Indian economy has shown a lot of resilience in the recent times. While the major economies were struggling to keep afloat, Indian economy was marching ahead with impressive growth rate. Even during the Covid, Indian economy was progressing at a decent rate. However, the recent upheaval in the world trade environment have impacted the Indian economy adversely, especially the reciprocal tariffs enforced by Trump administration. This is indeed going to slowdown the economy as a lot of jobs are at stake as are the future of various industries dependent upon the US orders.
The International Monetary Fund’s latest observation that India must “fire on all cylinders” serves both as a compliment and a caution. India remains the world’s fastest-growing major economy in a slowing global environment but it must act to sustain this trajectory. Maintaining the momentum demands reform, integration, and innovation working together in harmony. IMF Asia-Pacific Director Krishna Srinivasan’s remarks underscore a critical truth: India’s growth story cannot rely on a single engine. The country’s economic fundamentals are indeed robust — growth projected at around 6 per cent, inflation moderating, and the fiscal deficit under control. Yet, these strengths will not automatically translate into long-term prosperity unless India deepens its reform agenda and embraces a more outward-looking economic model.
The IMF’s advice is clear — India must strengthen domestic demand while simultaneously integrating more deeply with global trade networks. In recent years, India’s focus on self-reliance through the Atmanirbhar Bharat initiative has bolstered local manufacturing and reduced import dependence.
Srinivasan has rightly cautioned that India should not see domestic growth and global integration as two different things. The challenge is not to choose between the two, but to synchronise them.

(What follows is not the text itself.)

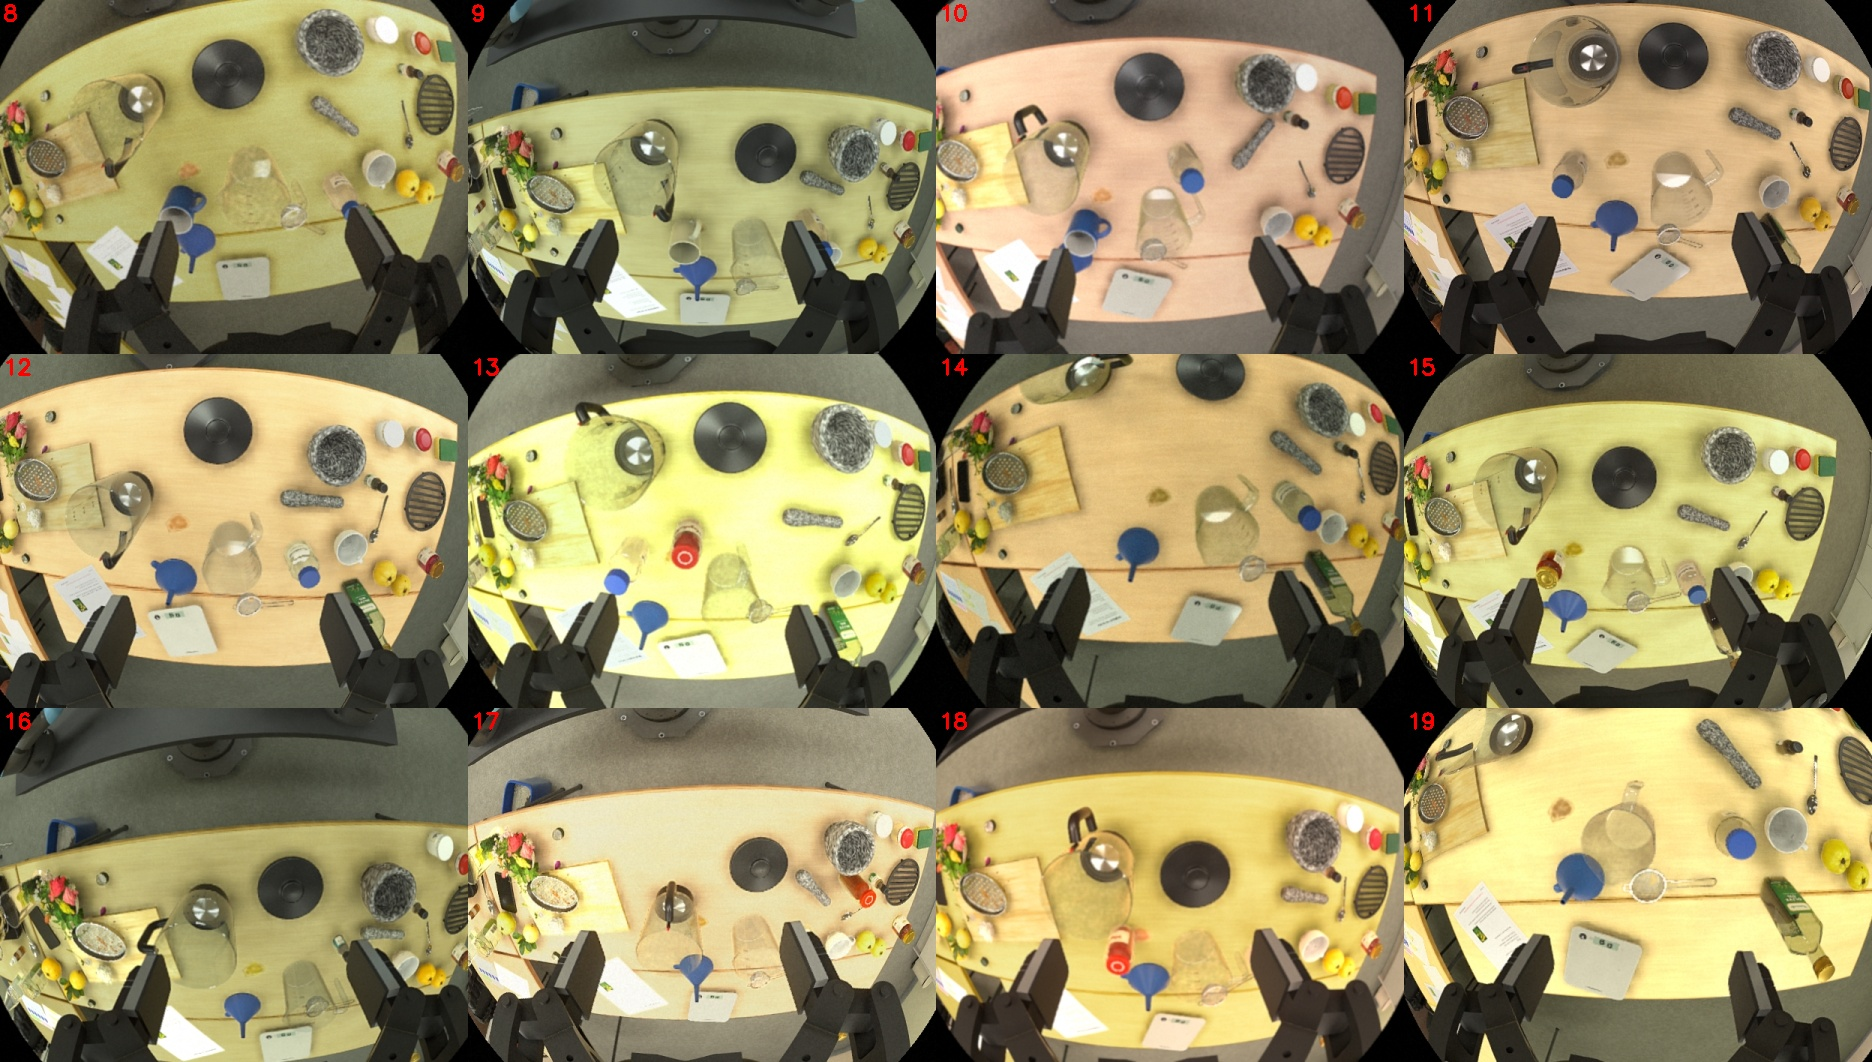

Trade liberalisation, flexible labour laws, and regulatory simplification are the other “cylinders” that must be fired up. Despite significant reforms like the Goods and Services Tax (GST) and production-linked incentive schemes, India still faces bottlenecks that constrain private enterprise. Complex regulations, high tariffs, and labour rigidities continue to impede the scalability of industries. To attract global supply chains, India must make its trade regime more predictable and its business environment more agile.
A more liberal trade posture could enable Indian industries to participate more fully in global value chains — particularly in electronics, green technology, and digital services, where demand is expanding. This would not only boost exports but also drive innovation, investment, and job creation. Domestic investment and innovation form another vital front. Strengthening financial markets, improving access to credit for small enterprises, and incentivising research and development will be crucial for sustaining productivity-driven growth. If India has to achieve the vision of Viksit Bharat by 2047, it must balance ambition with adaptability.